For a single equation with a solution with a single component the transport problem is defined in the following form:

(M+M_reduced)*u_t=-(grad(A[j,l]+A_reduced[j,l])*grad(u)[l]+(B[j]+B_reduced[j])u)[j]+(C[l]+C_reduced[l])*grad(u)[l]+(D+D_reduced)-grad(X+X_reduced)[j,j]+(Y+Y_reduced)

where u_t denotes the time derivative of u and grad(F) denotes the spatial derivative of F. Einstein's summation convention, ie. summation over indexes appearing twice in a term of a sum performed, is used. The coefficients M, A, B, C, D, X and Y have to be specified through Data objects in Function and the coefficients M_reduced, A_reduced, B_reduced, C_reduced, D_reduced, X_reduced and Y_reduced have to be specified through Data objects in ReducedFunction. It is also allowed to use objects that can be converted into such Data objects. M and M_reduced are scalar, A and A_reduced are rank two, B, C, X, B_reduced, C_reduced and X_reduced are rank one and D, D_reduced, Y and Y_reduced are scalar.

The following natural boundary conditions are considered:

n[j]*((A[i,j]+A_reduced[i,j])*grad(u)[l]+(B+B_reduced)[j]*u+X[j]+X_reduced[j])+(d+d_reduced)*u+y+y_reduced=(m+m_reduced)*u_t

where n is the outer normal field. Notice that the coefficients A, A_reduced, B, B_reduced, X and X_reduced are defined in the transport problem. The coefficients m, d and y are each a scalar in FunctionOnBoundary and the coefficients m_reduced, d_reduced and y_reduced are each a scalar in ReducedFunctionOnBoundary.

Constraints for the solution prescribing the value of the solution at certain locations in the domain have the form

u_t=r where q>0

r and q are each scalar where q is the characteristic function defining where the constraint is applied. The constraints override any other condition set by the transport problem or the boundary condition.

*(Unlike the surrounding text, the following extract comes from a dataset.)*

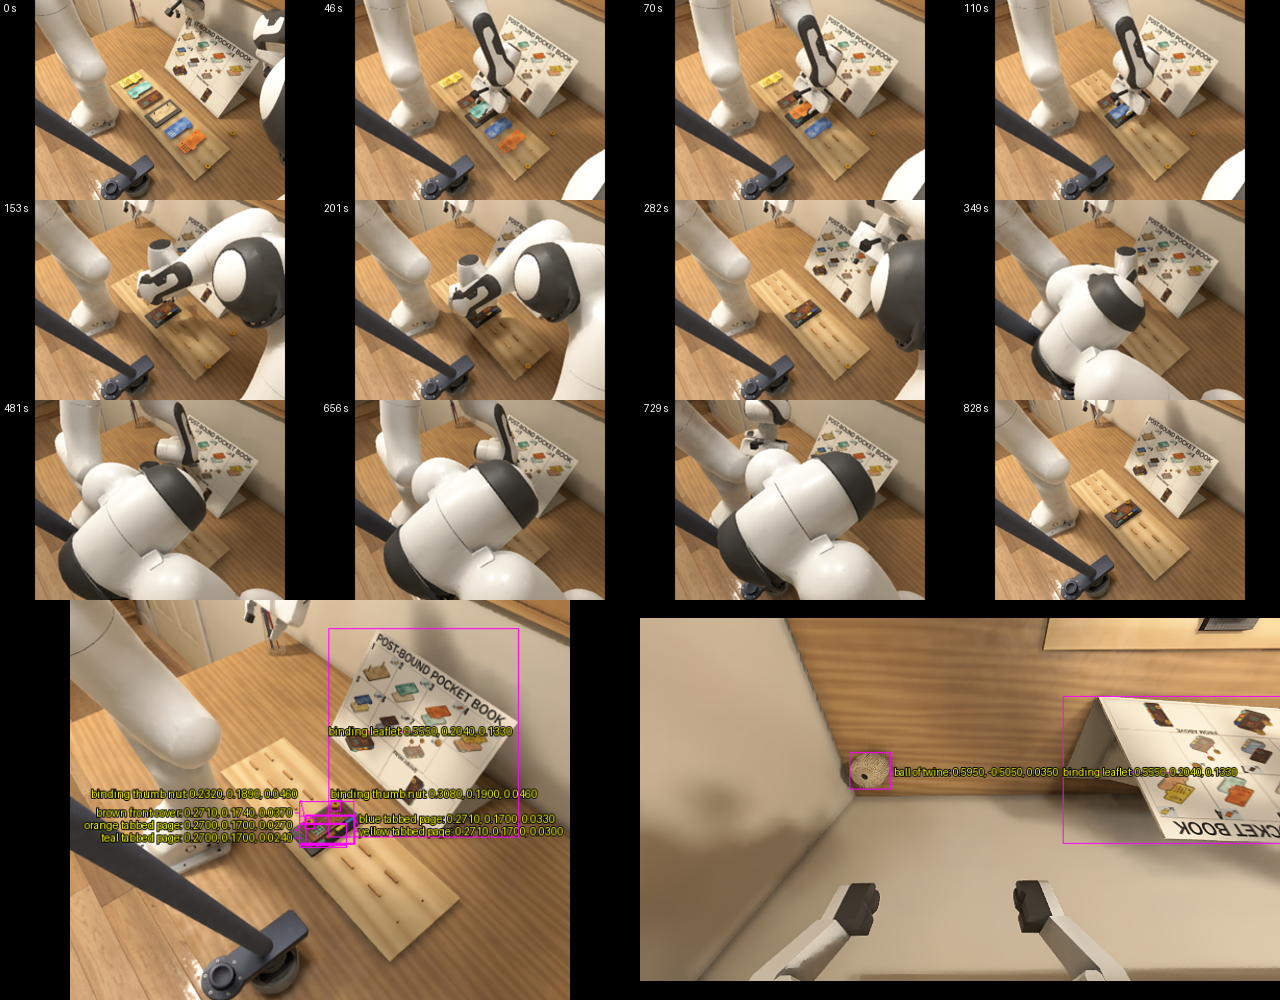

The transport problem is symmetrical if

A[i,j]=A[j,i] and B[j]=C[j] and A_reduced[i,j]=A_reduced[j,i] and B_reduced[j]=C_reduced[j]

For a system and a solution with several components the transport problem has the form

(M[i,k]+M_reduced[i,k])*u[k]_t=-grad((A[i,j,k,l]+A_reduced[i,j,k,l])*grad(u[k])[l]+(B[i,j,k]+B_reduced[i,j,k])*u[k])[j]+(C[i,k,l]+C_reduced[i,k,l])*grad(u[k])[l]+(D[i,k]+D_reduced[i,k]*u[k]-grad(X[i,j]+X_reduced[i,j])[j]+Y[i]+Y_reduced[i]

A and A_reduced are of rank four, B, B_reduced, C and C_reduced are each of rank three, M, M_reduced, D, D_reduced, X_reduced and X are each of rank two and Y and Y_reduced are of rank one. The natural boundary conditions take the form:

n[j]*((A[i,j,k,l]+A_reduced[i,j,k,l])*grad(u[k])[l]+(B[i,j,k]+B_reduced[i,j,k])*u[k]+X[i,j]+X_reduced[i,j])+(d[i,k]+d_reduced[i,k])*u[k]+y[i]+y_reduced[i]= (m[i,k]+m_reduced[i,k])*u[k]_t

The coefficient d and m are of rank two and y is of rank one with all in FunctionOnBoundary. The coefficients d_reduced and m_reduced are of rank two and y_reduced is of rank one all in ReducedFunctionOnBoundary.

Constraints take the form

u[i]_t=r[i] where q[i]>0

r and q are each rank one. Notice that at some locations not necessarily all components must have a constraint.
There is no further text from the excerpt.